Re: PostgreSQL as an application server - Mailing list pgsql-hackers

From google04mn@emailias.com (matt nations)
Subject Re: PostgreSQL as an application server
Date
Msg-id 97ef4f4.0408071232.6aa43bd5@posting.google.com
Whole thread Raw
In response to PostgreSQL as an application server  ("Jonathan M. Gardner" <jgardner@jonathangardner.net>)
List pgsql-hackers
ned@nedscape.com (Ned Lilly) wrote in message news:<4113AB0A.5020903@nedscape.com>...
> Jonathan,
> 
> This is exactly how my company has built a very robust ERP application.  See www.openmfg.com.
> 
Hi Mr. Lilly:

I not sure who to address this question to at your company. 

I'm a valued added reseller who combines a dozen plus products, CAD
engineering and project management to serve a construction niche
market.
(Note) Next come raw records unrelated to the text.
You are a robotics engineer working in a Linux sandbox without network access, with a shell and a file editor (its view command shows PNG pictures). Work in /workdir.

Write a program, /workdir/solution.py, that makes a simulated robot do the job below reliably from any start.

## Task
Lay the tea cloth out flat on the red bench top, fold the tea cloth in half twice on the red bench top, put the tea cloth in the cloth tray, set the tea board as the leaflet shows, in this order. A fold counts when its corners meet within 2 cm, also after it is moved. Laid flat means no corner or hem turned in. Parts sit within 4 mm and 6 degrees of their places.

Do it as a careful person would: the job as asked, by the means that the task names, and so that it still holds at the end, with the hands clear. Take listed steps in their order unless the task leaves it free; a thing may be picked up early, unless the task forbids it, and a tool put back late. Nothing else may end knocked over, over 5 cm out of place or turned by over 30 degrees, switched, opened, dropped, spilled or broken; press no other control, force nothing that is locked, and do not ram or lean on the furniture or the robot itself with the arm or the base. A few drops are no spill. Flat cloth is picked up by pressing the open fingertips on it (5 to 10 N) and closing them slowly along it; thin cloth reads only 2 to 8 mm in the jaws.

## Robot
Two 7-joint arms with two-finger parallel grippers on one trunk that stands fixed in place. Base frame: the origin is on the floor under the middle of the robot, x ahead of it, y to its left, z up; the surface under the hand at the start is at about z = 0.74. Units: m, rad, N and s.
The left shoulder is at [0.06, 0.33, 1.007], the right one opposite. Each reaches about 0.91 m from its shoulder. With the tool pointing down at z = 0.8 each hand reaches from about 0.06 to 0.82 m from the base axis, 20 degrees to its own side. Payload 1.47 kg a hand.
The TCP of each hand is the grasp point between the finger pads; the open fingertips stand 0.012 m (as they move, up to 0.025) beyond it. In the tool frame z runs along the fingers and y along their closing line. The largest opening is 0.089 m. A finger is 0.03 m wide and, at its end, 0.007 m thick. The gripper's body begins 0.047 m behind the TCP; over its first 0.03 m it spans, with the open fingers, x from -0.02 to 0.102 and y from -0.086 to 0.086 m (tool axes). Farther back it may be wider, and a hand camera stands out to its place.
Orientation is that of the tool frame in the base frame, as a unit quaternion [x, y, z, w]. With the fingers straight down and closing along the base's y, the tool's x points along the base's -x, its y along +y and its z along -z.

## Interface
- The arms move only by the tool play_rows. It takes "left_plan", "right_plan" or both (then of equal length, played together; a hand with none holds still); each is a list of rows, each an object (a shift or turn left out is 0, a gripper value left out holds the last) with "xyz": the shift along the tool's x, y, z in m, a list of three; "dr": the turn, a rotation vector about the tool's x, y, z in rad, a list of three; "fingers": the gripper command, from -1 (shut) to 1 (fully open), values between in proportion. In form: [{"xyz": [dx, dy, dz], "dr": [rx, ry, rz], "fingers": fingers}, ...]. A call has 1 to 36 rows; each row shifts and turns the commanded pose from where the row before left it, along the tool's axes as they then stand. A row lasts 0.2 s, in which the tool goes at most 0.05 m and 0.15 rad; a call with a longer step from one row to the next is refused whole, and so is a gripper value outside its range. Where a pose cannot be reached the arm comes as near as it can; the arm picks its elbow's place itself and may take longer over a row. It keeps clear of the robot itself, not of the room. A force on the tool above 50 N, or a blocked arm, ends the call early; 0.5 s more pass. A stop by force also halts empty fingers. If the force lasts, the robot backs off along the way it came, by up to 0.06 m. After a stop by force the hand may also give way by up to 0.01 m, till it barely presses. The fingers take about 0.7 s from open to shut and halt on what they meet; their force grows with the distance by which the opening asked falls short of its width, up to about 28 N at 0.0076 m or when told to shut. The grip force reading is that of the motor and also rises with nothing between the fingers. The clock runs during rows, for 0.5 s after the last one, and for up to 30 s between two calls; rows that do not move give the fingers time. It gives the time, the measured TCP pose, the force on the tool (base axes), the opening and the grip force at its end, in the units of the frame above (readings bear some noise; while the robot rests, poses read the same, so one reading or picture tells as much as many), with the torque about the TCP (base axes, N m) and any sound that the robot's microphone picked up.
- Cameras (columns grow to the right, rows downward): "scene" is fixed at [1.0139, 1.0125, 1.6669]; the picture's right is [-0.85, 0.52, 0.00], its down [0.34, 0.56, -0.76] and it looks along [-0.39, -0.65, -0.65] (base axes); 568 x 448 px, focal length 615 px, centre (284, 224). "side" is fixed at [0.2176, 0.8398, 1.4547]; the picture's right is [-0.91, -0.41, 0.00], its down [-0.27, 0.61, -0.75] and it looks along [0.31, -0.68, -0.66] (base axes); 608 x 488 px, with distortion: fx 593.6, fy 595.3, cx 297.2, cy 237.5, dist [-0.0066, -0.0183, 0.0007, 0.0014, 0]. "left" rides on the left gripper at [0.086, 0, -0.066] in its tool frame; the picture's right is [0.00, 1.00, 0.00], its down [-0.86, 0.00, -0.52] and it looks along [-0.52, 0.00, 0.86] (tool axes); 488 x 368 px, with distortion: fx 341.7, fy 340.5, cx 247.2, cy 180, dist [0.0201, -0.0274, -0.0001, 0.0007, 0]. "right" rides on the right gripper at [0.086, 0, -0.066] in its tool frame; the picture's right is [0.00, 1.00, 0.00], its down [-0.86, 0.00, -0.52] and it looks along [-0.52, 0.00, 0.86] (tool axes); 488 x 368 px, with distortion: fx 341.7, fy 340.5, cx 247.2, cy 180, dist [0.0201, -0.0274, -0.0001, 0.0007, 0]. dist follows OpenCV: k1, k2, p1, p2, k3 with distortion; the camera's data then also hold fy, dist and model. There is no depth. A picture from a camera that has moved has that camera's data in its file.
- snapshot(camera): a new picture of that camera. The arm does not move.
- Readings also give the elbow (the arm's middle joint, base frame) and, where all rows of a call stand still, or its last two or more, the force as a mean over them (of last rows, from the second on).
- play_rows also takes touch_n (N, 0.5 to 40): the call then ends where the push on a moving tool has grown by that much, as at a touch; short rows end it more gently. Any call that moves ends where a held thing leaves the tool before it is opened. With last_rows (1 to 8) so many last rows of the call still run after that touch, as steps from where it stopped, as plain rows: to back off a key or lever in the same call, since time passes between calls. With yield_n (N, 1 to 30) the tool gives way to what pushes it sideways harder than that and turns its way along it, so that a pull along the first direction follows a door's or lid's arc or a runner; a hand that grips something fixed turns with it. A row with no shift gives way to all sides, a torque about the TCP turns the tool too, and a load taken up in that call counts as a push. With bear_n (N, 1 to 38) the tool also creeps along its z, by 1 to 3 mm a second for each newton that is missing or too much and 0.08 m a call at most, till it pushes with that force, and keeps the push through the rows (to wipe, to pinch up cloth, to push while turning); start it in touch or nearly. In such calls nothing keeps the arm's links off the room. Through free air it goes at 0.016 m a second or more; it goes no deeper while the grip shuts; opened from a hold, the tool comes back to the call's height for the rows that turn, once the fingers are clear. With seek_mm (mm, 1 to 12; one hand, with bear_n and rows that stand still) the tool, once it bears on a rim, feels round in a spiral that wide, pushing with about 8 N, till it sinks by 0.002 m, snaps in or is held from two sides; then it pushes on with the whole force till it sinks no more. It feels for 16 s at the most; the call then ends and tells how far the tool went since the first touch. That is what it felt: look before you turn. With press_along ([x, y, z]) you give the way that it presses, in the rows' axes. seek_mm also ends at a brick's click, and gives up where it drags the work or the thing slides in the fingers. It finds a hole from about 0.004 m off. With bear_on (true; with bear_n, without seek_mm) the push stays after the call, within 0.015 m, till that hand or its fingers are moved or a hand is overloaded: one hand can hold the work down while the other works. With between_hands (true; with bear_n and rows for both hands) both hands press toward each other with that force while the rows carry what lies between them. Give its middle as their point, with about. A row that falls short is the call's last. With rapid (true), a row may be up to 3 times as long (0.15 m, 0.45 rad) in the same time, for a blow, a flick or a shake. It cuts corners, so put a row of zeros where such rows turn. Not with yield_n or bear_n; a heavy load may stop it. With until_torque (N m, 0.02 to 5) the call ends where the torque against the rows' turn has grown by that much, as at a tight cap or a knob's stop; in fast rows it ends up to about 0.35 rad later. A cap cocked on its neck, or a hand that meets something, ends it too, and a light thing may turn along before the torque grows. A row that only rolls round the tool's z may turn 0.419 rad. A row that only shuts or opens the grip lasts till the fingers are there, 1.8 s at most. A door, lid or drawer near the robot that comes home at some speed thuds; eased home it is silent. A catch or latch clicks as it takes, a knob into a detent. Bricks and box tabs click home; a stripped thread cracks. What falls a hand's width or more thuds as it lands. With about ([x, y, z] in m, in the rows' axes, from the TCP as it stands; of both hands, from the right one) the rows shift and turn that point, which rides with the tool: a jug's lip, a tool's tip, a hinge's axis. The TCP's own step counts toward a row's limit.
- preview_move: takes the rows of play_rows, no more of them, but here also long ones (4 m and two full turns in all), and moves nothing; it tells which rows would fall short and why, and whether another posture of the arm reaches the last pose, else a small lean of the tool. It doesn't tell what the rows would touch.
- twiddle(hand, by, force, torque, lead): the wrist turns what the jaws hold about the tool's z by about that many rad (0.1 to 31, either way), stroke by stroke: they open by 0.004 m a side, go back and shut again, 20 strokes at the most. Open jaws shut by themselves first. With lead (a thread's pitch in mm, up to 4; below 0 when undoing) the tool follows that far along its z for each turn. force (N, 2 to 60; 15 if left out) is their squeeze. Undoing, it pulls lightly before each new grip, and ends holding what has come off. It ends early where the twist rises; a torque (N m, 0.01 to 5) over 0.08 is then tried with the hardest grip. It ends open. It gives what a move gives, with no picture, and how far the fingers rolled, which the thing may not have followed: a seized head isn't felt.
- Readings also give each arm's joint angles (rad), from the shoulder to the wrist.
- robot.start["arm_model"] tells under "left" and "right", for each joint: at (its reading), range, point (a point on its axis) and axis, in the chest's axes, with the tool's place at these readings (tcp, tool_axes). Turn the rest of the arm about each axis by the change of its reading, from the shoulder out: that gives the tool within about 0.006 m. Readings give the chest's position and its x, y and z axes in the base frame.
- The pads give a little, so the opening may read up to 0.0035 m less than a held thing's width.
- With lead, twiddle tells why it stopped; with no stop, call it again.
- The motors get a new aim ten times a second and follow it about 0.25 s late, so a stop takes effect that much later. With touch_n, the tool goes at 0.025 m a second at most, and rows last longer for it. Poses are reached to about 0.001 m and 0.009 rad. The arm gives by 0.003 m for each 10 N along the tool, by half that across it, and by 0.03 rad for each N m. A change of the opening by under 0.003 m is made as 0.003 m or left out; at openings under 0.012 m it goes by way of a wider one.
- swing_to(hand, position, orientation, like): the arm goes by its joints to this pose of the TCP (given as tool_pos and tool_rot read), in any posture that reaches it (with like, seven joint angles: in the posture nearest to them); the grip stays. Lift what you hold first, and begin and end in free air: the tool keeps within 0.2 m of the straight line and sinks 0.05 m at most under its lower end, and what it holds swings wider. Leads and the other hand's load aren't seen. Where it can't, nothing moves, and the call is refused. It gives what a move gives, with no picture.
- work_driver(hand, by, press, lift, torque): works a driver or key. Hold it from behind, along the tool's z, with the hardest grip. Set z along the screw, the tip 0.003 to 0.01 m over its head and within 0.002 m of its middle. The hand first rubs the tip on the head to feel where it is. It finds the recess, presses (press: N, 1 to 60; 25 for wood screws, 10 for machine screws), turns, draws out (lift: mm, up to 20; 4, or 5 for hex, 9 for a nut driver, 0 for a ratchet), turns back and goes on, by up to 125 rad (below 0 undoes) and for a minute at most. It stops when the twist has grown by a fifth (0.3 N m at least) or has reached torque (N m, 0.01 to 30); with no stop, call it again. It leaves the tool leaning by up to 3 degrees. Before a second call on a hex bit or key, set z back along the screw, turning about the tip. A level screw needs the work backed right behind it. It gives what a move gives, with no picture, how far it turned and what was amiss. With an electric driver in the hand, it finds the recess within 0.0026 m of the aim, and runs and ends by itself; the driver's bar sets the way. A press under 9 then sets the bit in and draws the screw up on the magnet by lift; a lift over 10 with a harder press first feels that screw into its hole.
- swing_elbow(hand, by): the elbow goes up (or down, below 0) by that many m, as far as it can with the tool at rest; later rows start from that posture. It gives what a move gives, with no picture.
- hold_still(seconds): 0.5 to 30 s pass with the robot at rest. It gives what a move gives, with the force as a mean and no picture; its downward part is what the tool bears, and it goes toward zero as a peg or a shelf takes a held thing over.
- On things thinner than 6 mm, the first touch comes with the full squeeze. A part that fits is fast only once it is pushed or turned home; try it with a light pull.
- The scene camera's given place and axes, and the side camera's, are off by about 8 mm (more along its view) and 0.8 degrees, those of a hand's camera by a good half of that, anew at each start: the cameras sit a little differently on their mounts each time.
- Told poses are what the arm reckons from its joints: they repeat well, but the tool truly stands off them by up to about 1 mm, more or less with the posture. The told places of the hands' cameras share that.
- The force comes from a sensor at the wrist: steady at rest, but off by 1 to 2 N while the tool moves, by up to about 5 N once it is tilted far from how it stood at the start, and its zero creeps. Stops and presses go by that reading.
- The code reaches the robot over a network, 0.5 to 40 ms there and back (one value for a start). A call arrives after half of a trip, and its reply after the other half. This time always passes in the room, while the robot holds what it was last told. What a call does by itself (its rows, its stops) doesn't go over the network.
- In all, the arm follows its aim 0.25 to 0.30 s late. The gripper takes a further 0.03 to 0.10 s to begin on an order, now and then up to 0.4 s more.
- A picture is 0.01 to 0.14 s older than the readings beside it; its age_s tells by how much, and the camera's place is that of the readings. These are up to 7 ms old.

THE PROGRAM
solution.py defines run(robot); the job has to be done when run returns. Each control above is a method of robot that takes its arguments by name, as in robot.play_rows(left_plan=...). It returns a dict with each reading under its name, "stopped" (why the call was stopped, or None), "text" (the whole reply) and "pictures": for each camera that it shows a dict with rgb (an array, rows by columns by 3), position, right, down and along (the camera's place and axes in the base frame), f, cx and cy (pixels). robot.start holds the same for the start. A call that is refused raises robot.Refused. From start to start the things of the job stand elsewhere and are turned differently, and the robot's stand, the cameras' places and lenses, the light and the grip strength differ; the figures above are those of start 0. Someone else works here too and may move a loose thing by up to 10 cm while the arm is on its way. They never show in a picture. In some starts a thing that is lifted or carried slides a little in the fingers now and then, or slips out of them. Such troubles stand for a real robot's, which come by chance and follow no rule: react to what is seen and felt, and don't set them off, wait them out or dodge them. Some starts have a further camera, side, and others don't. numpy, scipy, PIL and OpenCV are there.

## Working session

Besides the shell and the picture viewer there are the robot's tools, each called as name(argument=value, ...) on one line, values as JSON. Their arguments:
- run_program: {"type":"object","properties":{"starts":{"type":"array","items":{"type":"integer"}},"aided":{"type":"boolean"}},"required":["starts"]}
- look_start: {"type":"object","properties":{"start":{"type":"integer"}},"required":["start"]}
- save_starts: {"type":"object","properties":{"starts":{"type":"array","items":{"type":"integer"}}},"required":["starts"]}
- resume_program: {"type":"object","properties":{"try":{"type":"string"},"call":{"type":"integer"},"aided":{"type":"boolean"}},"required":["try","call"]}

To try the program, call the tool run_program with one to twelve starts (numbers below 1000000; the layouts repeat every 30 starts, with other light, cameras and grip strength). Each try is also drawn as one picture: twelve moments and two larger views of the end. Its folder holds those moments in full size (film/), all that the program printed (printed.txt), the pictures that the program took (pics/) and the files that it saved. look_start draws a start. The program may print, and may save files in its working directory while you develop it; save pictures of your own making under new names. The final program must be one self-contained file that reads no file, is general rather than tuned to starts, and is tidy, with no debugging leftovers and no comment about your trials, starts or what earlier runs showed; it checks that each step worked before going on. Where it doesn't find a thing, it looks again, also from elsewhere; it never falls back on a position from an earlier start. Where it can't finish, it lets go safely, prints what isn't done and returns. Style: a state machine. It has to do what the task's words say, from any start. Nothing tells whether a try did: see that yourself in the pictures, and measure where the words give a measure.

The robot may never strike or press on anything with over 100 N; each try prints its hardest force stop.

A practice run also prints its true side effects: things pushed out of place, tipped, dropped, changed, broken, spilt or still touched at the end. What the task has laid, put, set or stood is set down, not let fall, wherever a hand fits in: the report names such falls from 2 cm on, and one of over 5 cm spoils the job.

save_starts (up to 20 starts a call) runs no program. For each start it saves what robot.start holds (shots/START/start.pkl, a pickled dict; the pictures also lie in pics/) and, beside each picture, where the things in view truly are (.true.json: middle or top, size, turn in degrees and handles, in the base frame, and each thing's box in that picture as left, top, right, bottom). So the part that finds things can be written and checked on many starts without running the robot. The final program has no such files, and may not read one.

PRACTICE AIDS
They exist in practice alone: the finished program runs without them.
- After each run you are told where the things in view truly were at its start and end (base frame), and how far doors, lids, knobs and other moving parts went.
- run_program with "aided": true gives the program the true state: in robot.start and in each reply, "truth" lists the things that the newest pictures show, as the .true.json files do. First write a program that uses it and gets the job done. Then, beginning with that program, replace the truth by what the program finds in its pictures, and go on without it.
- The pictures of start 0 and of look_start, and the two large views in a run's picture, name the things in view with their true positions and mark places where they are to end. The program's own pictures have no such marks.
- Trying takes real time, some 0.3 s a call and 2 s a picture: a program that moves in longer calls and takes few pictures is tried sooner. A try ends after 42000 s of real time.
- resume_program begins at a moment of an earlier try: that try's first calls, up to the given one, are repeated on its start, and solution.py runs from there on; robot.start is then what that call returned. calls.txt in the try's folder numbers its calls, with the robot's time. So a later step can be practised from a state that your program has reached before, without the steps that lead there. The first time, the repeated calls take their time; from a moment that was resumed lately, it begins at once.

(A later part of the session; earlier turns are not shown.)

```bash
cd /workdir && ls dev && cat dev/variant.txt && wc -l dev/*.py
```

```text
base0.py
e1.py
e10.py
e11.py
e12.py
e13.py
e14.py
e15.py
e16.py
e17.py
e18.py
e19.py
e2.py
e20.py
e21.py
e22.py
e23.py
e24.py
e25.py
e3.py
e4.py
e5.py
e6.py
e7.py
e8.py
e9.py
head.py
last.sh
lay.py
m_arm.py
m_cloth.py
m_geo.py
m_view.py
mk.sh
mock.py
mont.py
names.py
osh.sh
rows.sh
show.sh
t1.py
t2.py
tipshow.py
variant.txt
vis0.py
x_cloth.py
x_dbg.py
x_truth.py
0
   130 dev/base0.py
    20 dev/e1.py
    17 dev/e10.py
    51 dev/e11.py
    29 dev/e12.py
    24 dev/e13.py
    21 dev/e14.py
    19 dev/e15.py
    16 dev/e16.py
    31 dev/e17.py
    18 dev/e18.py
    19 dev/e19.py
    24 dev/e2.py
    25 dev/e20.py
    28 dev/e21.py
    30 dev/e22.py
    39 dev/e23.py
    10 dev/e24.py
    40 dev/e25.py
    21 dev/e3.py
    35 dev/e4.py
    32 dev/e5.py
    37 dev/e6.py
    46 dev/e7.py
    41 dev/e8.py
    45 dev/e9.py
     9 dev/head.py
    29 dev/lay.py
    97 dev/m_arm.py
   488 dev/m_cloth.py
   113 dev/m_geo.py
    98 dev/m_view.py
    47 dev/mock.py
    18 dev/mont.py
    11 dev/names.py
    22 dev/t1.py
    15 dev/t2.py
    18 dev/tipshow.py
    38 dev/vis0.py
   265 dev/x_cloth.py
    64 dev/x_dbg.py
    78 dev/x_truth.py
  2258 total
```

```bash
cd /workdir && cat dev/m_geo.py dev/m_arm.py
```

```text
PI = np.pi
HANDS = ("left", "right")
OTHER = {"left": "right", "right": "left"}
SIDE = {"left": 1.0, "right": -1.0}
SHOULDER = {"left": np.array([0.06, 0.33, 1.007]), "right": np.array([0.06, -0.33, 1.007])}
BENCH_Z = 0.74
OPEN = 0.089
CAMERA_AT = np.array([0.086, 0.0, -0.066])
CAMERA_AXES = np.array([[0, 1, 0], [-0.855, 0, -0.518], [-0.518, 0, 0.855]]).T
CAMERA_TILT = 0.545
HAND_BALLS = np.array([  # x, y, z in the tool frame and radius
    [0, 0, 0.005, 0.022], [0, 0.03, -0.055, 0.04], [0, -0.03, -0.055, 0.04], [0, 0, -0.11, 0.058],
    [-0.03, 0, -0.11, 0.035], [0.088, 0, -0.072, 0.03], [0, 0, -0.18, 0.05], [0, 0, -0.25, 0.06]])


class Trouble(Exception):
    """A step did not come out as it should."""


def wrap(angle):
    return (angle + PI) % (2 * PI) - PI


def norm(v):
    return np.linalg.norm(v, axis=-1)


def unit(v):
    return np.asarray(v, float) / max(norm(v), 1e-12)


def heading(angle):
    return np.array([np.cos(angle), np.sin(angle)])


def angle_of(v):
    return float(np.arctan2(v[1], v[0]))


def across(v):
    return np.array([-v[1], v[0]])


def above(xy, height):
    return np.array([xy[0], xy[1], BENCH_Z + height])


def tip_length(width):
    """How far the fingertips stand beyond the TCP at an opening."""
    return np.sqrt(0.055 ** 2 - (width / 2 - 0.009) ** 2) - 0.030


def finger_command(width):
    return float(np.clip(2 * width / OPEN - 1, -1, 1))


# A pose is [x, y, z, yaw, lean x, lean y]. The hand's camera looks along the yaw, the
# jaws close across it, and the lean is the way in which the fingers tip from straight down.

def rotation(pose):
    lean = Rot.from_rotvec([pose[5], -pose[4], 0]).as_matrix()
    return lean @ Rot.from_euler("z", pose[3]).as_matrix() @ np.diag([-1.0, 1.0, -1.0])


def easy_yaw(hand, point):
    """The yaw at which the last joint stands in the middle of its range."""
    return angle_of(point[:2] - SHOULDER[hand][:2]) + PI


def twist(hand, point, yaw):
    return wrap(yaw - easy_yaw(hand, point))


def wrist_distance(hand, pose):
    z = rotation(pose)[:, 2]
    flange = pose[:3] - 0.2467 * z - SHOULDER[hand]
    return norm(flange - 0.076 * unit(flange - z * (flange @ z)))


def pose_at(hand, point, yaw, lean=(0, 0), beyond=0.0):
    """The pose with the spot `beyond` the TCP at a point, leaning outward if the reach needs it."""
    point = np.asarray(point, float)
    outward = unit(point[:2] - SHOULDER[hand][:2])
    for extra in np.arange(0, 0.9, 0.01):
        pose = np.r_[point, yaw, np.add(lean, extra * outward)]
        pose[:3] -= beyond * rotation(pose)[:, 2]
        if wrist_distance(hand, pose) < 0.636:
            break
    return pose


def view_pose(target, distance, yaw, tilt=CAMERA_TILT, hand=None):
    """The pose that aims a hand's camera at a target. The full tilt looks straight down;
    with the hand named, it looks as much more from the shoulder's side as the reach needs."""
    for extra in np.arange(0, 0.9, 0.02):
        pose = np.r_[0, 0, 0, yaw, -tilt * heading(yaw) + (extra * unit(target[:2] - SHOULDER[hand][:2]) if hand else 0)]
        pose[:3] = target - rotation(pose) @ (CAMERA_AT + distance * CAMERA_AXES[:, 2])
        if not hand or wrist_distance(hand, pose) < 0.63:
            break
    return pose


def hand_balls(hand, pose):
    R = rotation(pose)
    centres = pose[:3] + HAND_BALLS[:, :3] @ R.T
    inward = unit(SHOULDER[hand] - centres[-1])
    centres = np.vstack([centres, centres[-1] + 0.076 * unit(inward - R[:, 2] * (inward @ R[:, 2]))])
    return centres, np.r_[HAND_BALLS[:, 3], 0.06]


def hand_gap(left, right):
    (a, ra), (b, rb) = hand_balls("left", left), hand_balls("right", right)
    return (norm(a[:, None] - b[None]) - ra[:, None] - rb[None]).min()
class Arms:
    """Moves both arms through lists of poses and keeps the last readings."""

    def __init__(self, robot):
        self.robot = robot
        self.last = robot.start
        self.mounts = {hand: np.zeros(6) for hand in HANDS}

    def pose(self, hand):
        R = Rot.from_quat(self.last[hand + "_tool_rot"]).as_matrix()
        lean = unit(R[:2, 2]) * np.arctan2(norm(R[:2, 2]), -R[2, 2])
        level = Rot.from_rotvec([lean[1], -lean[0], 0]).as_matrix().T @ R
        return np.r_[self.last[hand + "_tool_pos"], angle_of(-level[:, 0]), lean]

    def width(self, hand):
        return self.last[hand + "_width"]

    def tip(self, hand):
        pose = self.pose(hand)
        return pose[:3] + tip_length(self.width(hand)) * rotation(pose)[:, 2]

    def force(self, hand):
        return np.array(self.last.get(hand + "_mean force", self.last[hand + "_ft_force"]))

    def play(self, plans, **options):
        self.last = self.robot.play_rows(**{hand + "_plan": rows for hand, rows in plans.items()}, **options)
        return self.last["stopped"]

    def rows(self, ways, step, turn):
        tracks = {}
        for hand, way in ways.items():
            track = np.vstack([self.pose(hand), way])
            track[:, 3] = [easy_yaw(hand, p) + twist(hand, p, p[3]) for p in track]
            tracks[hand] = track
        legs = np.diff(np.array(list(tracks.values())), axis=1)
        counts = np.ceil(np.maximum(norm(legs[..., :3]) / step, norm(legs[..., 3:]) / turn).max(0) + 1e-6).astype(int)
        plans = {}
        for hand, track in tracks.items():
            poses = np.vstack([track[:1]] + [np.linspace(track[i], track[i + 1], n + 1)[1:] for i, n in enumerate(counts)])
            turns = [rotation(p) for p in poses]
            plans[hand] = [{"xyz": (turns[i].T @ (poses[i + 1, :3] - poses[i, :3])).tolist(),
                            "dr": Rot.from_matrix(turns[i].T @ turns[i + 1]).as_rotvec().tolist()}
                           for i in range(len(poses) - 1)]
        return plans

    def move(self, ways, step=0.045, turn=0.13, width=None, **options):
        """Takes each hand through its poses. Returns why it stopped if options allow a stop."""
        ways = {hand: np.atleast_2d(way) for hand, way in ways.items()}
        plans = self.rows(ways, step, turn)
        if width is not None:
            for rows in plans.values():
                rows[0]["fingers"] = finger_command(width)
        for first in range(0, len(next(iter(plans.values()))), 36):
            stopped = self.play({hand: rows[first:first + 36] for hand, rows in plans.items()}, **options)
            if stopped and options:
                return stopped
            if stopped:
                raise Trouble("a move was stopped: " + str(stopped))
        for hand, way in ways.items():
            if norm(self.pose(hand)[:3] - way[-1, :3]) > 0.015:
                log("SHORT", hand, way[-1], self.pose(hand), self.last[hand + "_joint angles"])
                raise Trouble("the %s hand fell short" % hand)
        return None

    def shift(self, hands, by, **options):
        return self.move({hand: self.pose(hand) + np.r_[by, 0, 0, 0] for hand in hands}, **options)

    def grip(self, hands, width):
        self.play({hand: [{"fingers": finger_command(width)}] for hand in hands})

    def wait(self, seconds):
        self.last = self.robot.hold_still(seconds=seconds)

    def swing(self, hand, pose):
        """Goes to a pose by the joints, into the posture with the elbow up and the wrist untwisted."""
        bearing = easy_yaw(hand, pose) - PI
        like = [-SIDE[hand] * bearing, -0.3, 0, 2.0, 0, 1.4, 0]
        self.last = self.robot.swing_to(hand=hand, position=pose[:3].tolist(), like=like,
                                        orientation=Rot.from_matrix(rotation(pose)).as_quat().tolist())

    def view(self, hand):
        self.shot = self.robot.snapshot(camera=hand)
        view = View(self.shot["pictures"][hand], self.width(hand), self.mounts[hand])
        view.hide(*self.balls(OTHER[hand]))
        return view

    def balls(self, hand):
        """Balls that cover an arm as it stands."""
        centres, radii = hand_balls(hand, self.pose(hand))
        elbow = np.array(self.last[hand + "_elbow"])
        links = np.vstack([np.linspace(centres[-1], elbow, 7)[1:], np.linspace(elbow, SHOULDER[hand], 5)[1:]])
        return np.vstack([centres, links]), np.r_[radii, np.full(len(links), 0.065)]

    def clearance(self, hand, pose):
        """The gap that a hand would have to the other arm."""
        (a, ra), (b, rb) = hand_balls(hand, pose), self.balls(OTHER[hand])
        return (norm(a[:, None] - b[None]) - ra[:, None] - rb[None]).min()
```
Probably a third of our dollar purchases go to our primary
OEM. Though they are vital to us we are probably less than 5% of their
sales.

Back in March 2003 I lobbied (e-mailed .pdf files and web URLs; made
calls, followed up) both the company president and the general manager
of that OEM to consider OpenMFG in lieu of a MRP system proposed by a
Michigan based Microsoft "partner". Last week the general manager
mentioned in passing that she was going back to the office this
weekend to begin learning their new OpenMFG software. [ Hummm. I wish
we were in "the loop" more. :>) ]

Our micro business also wants to update its accounting, sales and
project management software/processes. Even SOHO businesses like
ourselves dispair of order entry and vendor acknowledgements via a
stream of faxes. As an on-going buyer from your OpemMFG customer how
can we can easily upload/download purchase orders and receive back
acknowledgements? From a transaction processing standpoint faxes are
utterly "brain dead". E-mailing Excel files is marginally better but
still very labor intensive, error prone and not easily manipulated or
indexed.

This next week we will contract with a free lance programmer/analyst
to update our Access '97 VBA based accounting software to an Access
2003 front end and a SQL Server 2005 Express backend (ODBC links).
This involves upsizing our static customer, vendor, project and job
related revenue and cost transaction data to a format we can
manipulate in Access 2003 or independently.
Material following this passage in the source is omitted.